For scientists, this connection between the thickness of a bubble and the colors that appear on the surface provides a powerfully direct way of understanding a bubble’s properties.
“The system is telling you in real-time what’s going on inside by visually changing colors,” says Bhamla.
In their latest research, Bhamla and Fuller began by creating underwater soap bubbles. Then, using the tip of a submerged syringe, they pushed the bubbles up towards the surface. As the bubbles crowned out of the water and into the air, Bhamla and Fuller held them in position so that they only partially protruded out of the water. By fixing the bubbles in these positions — part underwater, part out of the water — they were able to pause the surface tension effects and “arrest” the flow of surfactant molecules. This pause was evident in photographs and videos taken of the bubbles as they protruded — instead of flowing, colors on the surface froze in fixed, symmetric patterns.
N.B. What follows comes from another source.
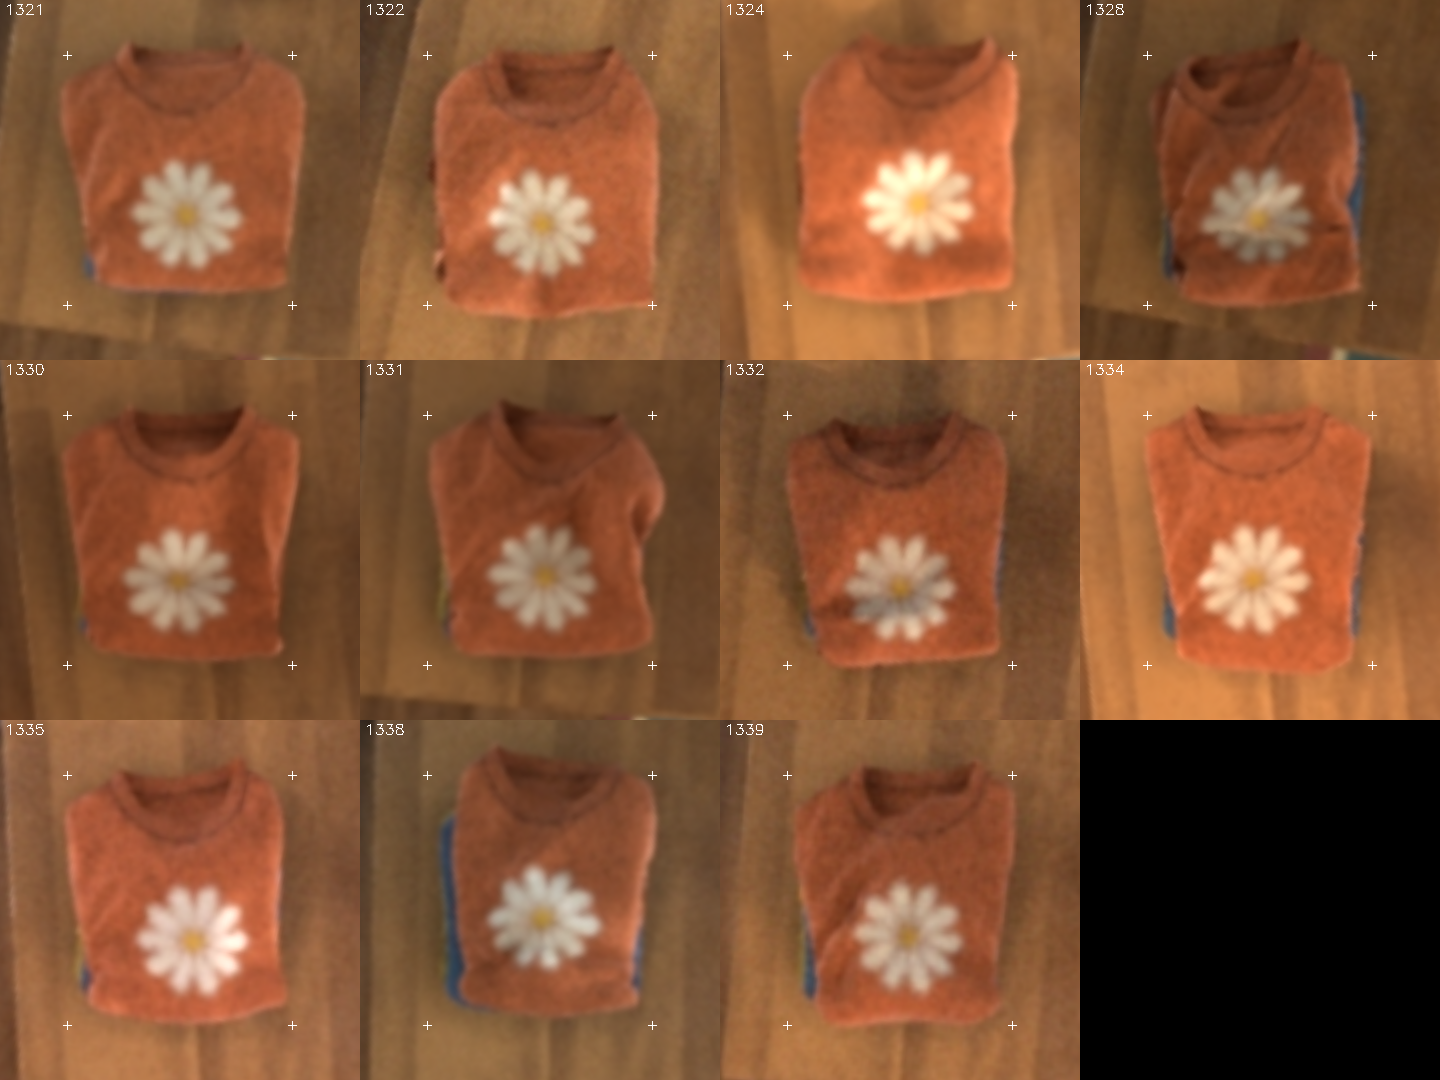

Bhamla and Fuller hope their technique will aid the development of products that depend on getting the surface of a bubble just right. This is important in many areas of medicine in particular. Doctors inject a thin, bubble-like film into the lungs of premature babies to help them begin breathing; researchers are also looking at using microscopic bubbles as drug-delivery systems. In all these areas, if the surface tension effects are not calibrated quite right, the bubbles pop too soon and the liquid that made them becomes a useless puddle.